Ambos viveram e conquistaram o seu lugar na história antes de eu ter nascido: Churchill morreu quando eu era muito criança, e Gandhi bem antes de eu ter nascido. Mas a vida deu-me a oportunidade magnífica de ter sido contemporâneo daquele que se tornaria no outro meu grande herói do meu século XX: Nelson Mandela.

Como moçambicano branco que sou, sempre senti uma ligação muito grande à África do Sul, que era o país que, durante a minha vida em Moçambique, admirávamos e gostávamos de imitar. Eramos colonos, mas compensávamos o embaraço com aquela arrogância dos colonizados: desprezávamos os ‘parolos’ da metrópole portuguesa, reviamo-nos no cosmopolitanismo de toque britânico dos brancos sul-africanos. A África do Sul foi o primeiro país estrangeiro que visitei, duas ou três vezes, na infância, uma delas para ser operado às adenóides e mais duas nos últimos dez anos. Curiosamente, e descontando a transição de pátria de Moçambique para Portugal, o segundo país estrangeiro que conheci foi a Inglaterra, e também por razões de saúde.

Já na idade adulta, habituei-me a olhar a África do Sul com uma mistura de sentimentos muito contraditórios: uma quase intocável admiração, e uma repulsa muito grande pelo apartheid, que foi o mais absurdo, por extemporâneo, dos regimes totalitários. Ao longo dos anos oitenta, sentia um grande e crescente desalento por aquilo que me parecia ser uma situação de huis-clos, sangrento e violento: a situação do regime sul-africano era intolerável, mas qualquer desfecho me parecia ser potencialmente destruidor para o próprio país.
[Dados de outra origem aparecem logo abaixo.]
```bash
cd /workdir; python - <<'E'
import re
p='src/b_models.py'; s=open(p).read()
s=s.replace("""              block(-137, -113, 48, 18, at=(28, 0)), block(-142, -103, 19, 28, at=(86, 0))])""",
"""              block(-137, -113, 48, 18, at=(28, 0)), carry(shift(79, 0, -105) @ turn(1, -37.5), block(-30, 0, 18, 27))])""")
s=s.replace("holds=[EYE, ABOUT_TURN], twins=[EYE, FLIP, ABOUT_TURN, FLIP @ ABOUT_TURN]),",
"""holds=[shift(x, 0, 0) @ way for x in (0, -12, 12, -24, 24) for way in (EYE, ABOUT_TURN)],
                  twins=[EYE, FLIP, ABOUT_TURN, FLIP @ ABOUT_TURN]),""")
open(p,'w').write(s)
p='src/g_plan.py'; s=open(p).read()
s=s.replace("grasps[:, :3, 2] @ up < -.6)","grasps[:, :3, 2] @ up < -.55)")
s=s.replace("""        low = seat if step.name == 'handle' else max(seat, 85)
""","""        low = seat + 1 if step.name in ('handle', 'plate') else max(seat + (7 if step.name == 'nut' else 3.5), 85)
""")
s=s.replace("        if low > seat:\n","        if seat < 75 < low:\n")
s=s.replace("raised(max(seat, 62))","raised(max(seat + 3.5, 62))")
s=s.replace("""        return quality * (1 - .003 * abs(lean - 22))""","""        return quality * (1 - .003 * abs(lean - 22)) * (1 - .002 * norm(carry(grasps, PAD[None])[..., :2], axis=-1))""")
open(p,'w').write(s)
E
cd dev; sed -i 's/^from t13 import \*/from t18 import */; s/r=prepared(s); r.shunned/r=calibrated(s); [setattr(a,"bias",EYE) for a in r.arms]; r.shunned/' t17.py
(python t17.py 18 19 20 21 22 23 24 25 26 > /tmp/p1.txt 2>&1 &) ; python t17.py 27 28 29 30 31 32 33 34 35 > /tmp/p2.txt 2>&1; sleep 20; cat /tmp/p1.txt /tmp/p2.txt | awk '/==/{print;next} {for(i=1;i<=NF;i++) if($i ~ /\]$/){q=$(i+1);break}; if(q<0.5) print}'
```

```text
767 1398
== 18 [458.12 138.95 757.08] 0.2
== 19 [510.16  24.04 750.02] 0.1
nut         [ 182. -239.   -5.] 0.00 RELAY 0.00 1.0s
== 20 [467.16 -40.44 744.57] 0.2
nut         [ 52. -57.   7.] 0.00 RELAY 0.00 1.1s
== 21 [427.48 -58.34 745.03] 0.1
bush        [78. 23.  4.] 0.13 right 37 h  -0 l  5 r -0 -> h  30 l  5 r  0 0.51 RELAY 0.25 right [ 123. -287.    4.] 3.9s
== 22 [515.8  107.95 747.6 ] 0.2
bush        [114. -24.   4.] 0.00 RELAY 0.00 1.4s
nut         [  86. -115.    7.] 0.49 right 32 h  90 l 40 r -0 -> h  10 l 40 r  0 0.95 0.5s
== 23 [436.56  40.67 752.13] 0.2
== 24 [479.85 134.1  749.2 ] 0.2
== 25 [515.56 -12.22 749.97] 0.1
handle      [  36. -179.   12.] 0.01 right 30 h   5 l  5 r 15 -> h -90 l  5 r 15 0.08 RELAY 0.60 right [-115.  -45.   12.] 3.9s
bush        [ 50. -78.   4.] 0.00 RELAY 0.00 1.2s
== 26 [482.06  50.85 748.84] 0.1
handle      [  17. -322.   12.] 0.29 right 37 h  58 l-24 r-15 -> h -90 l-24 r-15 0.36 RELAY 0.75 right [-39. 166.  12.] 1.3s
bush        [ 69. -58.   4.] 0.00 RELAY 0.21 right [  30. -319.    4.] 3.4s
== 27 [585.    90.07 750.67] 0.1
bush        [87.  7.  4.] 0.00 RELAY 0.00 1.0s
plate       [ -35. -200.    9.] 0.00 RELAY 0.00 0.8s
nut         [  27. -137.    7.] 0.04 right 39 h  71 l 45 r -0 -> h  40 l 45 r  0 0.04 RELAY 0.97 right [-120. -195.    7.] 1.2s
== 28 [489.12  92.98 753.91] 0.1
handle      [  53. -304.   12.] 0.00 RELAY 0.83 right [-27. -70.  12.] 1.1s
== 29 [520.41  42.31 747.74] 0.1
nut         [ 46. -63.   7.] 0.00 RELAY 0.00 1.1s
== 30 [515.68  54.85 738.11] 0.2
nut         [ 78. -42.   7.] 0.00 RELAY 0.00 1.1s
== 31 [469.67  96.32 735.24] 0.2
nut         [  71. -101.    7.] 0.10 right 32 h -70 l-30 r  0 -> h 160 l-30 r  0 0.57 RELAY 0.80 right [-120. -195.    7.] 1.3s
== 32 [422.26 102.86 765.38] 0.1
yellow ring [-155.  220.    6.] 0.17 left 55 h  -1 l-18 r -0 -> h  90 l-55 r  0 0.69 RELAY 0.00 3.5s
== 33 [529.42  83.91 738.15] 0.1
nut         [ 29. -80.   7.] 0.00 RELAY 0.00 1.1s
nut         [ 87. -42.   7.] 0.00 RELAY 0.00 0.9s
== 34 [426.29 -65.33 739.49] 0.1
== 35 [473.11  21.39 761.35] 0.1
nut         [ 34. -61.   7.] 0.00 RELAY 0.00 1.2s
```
Durante esses derradeiros anos do apartheid, Nelson Mandela tornou-se o epicentro da luta contra o regime: a sua prisão (na ilha de Robben, à vista da bela Cidade do Cabo) tornava-se a cada dia mais insuportável, com pressões internas e internacionais, e sanções que isolavam a África do Sul do resto do mundo. A sua libertação significava, naturalmente, o fim do apartheid e a ameaça de uma enxurrada de violência de proporções inimagináveis.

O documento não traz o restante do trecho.